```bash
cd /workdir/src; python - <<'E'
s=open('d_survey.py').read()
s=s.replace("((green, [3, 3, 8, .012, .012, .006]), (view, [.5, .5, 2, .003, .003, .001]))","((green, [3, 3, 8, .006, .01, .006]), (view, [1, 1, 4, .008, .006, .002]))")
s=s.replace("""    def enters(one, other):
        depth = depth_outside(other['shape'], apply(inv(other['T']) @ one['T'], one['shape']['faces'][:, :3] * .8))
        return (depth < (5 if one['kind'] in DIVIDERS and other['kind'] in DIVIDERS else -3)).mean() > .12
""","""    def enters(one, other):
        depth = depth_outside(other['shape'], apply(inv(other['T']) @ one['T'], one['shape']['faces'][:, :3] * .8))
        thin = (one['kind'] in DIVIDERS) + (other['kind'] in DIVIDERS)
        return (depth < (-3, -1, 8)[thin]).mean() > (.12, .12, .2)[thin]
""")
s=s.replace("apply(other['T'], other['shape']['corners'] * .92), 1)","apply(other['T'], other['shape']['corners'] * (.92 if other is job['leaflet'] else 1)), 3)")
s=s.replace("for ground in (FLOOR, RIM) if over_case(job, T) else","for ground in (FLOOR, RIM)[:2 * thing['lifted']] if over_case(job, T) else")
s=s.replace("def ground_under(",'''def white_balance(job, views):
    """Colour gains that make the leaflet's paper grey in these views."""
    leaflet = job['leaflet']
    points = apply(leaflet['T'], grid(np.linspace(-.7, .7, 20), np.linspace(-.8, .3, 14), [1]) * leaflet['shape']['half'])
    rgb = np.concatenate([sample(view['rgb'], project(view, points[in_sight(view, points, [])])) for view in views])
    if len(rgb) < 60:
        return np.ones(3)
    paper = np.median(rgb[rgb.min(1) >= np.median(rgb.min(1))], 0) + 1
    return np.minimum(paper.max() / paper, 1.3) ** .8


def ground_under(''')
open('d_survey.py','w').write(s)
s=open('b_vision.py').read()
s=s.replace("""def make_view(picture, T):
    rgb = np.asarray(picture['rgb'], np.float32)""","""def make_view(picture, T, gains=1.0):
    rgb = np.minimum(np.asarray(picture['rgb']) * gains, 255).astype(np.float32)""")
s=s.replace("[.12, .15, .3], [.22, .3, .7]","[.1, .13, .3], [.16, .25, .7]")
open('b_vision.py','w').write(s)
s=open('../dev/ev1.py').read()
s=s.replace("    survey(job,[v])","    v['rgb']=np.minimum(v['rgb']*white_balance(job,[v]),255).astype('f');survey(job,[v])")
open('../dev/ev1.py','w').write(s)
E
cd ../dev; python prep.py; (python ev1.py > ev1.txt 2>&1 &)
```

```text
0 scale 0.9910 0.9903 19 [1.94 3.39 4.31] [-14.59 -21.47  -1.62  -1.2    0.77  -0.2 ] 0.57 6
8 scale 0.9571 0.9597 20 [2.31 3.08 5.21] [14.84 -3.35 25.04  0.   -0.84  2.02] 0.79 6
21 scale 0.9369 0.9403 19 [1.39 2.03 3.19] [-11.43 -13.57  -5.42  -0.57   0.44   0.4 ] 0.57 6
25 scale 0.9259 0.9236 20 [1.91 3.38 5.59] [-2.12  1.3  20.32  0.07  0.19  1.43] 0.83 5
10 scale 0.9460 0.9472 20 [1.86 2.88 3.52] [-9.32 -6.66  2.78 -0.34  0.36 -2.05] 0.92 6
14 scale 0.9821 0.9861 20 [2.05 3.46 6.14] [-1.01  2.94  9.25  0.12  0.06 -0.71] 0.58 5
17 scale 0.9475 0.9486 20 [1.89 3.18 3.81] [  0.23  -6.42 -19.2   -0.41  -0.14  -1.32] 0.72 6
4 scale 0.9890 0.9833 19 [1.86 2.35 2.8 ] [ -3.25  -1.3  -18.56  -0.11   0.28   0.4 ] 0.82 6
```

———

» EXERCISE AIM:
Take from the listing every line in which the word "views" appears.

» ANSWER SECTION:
s=s.replace("def ground_under(",'''def white_balance(job, views):
    """Colour gains that make the leaflet's paper grey in these views."""
    rgb = np.concatenate([sample(view['rgb'], project(view, points[in_sight(view, points, [])])) for view in views])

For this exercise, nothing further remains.